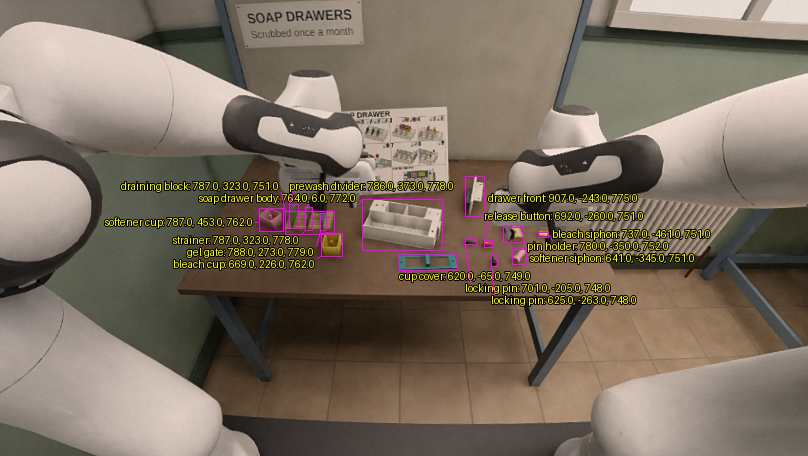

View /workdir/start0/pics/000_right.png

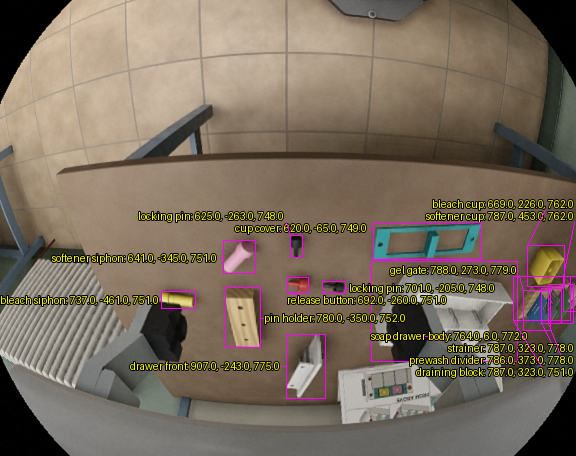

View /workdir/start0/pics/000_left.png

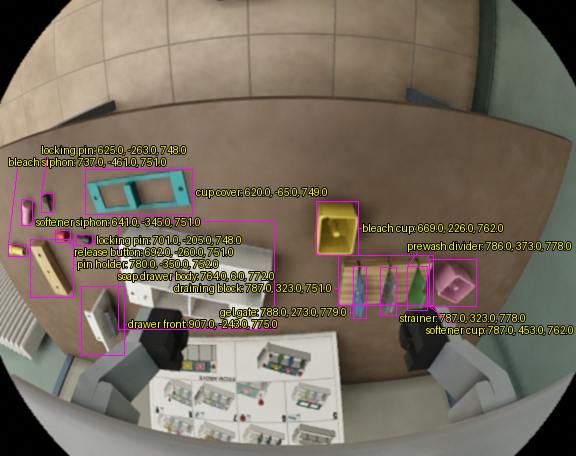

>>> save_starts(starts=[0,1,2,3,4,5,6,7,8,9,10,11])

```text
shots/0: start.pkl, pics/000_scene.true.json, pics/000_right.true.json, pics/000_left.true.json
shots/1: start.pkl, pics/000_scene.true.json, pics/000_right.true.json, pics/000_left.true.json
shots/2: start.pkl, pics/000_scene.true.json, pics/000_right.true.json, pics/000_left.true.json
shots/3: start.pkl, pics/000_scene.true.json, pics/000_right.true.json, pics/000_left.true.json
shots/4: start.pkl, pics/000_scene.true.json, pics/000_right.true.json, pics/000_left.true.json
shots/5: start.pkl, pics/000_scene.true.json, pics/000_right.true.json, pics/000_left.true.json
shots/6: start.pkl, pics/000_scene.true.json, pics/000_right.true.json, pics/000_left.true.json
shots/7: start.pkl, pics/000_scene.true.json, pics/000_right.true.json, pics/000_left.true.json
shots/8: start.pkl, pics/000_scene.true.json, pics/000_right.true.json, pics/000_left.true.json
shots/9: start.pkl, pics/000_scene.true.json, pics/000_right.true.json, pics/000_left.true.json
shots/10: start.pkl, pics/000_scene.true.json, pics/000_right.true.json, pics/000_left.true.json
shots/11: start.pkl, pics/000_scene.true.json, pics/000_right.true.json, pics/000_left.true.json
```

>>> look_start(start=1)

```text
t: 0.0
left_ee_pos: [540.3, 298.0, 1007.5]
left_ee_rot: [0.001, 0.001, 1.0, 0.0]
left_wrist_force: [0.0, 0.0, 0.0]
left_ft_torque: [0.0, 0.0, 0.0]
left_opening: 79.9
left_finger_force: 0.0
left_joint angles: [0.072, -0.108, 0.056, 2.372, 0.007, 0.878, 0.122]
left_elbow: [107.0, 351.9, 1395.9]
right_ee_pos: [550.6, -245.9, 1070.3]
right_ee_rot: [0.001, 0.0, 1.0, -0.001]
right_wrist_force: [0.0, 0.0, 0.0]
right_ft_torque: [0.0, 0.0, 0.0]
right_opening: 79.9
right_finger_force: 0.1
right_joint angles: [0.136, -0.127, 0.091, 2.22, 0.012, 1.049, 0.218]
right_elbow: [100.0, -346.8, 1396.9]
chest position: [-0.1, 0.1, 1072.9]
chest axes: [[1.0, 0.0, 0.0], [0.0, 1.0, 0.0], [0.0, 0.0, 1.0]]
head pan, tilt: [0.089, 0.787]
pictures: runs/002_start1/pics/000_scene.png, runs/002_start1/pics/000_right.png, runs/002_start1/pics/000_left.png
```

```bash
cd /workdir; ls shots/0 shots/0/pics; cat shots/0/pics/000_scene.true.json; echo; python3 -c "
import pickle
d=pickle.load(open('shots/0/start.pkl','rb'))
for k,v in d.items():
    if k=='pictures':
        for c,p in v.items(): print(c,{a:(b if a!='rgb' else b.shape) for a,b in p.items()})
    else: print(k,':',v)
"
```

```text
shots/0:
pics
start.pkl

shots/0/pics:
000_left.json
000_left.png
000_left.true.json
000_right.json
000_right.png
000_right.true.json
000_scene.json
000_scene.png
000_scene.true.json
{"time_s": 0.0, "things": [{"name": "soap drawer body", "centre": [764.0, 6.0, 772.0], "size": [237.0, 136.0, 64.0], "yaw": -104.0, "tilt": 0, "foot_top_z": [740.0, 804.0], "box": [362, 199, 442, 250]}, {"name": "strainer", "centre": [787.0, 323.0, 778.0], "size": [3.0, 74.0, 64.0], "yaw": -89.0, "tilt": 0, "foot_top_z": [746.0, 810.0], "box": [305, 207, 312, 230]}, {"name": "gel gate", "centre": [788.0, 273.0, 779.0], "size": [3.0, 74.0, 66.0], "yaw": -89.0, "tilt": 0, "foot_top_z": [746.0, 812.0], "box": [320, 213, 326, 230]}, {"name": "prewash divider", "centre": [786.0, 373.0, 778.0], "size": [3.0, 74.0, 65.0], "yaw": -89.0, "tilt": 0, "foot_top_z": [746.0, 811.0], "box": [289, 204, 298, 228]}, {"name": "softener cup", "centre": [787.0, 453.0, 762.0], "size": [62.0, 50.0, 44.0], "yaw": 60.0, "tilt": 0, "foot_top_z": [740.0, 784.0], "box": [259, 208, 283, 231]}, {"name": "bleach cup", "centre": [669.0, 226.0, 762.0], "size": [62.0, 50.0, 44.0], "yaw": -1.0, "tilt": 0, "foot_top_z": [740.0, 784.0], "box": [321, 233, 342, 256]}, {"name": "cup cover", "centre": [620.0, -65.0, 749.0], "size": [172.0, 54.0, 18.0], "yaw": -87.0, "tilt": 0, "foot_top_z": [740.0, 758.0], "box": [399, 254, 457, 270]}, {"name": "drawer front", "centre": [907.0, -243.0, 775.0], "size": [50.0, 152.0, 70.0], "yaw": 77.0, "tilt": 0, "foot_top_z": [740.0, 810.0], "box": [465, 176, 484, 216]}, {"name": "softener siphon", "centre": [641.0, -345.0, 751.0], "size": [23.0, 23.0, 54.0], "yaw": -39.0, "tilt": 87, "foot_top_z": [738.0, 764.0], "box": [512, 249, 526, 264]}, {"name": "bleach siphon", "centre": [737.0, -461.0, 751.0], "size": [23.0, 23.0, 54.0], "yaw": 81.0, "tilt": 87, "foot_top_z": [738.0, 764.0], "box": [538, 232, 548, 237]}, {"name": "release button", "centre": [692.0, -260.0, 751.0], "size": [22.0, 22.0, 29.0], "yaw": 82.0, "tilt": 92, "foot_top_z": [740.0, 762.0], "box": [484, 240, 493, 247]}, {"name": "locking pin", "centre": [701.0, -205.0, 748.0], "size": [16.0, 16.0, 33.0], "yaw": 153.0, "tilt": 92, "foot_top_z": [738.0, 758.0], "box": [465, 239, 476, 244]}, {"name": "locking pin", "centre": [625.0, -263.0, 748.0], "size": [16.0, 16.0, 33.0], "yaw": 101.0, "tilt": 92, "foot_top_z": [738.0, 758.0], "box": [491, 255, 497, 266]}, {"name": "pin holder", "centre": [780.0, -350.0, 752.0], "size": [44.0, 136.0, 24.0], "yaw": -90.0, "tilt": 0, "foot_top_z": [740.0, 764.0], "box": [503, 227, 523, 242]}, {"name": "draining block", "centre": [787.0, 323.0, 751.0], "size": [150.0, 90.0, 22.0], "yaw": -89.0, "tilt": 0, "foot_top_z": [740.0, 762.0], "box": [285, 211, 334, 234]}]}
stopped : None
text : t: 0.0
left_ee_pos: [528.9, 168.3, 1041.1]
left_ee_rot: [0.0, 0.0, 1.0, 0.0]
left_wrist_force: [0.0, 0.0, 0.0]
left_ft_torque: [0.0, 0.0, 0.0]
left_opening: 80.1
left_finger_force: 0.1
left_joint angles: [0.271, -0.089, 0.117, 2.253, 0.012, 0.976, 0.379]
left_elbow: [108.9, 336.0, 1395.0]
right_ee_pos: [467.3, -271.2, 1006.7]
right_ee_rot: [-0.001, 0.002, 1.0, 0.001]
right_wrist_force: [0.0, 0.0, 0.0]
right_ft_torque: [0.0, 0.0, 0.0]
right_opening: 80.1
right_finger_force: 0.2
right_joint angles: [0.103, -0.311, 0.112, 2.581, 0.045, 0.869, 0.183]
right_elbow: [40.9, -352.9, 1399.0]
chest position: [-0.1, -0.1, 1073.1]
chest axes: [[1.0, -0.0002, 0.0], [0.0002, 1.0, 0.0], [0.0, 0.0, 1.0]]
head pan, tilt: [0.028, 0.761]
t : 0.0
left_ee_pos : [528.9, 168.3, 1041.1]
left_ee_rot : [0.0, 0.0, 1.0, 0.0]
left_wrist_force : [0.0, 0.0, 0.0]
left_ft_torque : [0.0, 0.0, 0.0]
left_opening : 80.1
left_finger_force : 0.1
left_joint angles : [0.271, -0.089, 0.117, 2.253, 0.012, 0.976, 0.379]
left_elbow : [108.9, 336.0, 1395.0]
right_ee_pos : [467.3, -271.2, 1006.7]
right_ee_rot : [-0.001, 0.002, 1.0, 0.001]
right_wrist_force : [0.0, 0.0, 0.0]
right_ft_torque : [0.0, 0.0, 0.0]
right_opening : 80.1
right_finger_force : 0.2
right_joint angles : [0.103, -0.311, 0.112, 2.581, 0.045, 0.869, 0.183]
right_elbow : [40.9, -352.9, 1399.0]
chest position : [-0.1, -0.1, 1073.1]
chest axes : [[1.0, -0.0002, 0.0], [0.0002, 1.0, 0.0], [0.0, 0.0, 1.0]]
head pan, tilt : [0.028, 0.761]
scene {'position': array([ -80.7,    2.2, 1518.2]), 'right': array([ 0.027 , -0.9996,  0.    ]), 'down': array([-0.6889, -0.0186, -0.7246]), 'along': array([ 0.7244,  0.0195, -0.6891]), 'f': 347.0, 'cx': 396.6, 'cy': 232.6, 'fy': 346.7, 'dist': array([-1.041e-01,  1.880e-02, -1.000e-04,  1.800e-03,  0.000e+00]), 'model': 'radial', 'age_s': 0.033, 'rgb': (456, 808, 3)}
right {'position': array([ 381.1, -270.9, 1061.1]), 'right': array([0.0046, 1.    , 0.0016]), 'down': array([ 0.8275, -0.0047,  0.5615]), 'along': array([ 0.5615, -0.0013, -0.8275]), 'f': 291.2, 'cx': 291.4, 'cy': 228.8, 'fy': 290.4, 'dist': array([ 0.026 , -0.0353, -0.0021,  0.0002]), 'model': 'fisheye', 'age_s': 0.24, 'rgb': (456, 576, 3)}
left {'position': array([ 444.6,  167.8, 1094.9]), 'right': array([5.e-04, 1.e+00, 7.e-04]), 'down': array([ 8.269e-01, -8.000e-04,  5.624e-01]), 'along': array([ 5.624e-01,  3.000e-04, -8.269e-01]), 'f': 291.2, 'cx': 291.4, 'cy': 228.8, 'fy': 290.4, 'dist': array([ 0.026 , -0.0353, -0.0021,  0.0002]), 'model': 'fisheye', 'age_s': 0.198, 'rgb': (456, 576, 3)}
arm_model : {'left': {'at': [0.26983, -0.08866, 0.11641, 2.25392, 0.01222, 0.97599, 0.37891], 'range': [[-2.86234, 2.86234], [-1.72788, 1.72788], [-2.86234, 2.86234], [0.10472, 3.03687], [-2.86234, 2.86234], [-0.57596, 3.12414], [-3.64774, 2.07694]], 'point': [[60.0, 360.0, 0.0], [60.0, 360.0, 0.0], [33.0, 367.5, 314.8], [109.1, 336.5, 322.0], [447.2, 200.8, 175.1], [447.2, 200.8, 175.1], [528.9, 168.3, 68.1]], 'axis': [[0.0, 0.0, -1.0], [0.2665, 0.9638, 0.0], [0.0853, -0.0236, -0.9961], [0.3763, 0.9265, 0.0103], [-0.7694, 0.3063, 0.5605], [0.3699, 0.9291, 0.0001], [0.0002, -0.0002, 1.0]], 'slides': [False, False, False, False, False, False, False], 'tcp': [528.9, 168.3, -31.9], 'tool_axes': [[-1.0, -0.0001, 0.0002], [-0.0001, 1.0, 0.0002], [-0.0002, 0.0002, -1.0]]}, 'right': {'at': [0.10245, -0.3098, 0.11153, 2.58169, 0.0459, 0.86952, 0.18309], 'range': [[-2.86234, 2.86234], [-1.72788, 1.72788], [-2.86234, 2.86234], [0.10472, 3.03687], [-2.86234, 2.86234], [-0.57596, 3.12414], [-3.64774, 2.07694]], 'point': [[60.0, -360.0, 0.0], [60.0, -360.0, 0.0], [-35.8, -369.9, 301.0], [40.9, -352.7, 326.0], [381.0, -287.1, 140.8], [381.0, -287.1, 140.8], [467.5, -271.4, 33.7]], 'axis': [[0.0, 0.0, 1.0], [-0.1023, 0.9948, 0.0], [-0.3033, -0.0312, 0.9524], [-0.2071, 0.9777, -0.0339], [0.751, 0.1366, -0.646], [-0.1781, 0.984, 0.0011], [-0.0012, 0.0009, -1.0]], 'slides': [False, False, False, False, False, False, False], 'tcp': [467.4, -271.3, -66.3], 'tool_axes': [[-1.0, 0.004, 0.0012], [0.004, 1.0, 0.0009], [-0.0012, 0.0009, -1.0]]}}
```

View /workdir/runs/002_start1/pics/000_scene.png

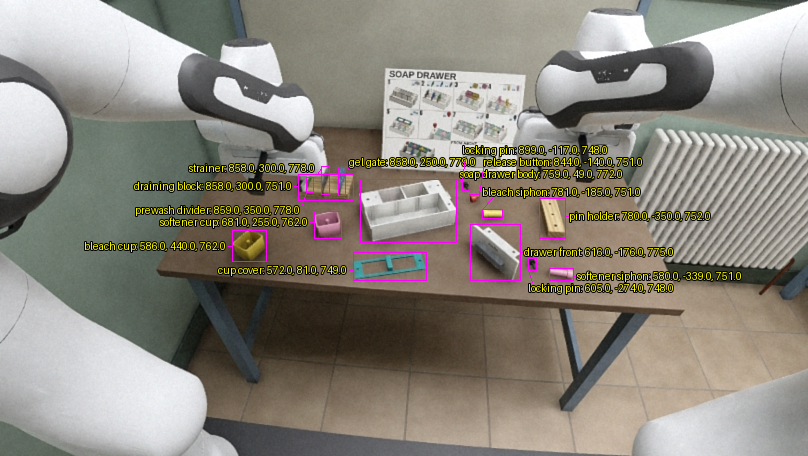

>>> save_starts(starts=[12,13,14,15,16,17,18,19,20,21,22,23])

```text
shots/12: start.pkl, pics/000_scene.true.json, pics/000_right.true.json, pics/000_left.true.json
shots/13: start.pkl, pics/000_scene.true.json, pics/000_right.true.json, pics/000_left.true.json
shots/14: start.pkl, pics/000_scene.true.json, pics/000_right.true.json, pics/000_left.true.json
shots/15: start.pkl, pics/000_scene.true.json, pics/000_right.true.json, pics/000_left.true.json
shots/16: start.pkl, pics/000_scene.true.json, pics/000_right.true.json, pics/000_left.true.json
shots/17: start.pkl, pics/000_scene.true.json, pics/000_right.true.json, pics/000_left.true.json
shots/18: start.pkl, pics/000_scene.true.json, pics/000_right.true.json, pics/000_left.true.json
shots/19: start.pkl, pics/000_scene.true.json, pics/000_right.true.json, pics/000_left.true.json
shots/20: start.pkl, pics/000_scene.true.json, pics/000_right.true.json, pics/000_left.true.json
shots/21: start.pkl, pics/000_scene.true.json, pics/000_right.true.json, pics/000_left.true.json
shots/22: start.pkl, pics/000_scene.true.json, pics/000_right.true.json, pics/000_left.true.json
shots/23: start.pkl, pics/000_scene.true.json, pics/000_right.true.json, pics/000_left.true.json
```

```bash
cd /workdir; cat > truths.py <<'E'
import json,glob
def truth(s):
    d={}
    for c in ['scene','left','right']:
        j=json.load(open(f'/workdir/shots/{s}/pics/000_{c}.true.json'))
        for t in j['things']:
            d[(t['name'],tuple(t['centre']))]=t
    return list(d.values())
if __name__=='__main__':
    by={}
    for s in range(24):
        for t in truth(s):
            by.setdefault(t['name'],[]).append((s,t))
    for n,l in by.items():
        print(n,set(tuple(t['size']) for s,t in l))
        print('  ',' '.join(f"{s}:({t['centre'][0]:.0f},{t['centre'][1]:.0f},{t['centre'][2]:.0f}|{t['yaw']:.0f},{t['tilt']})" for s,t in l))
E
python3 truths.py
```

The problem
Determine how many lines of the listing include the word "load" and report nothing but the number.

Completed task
2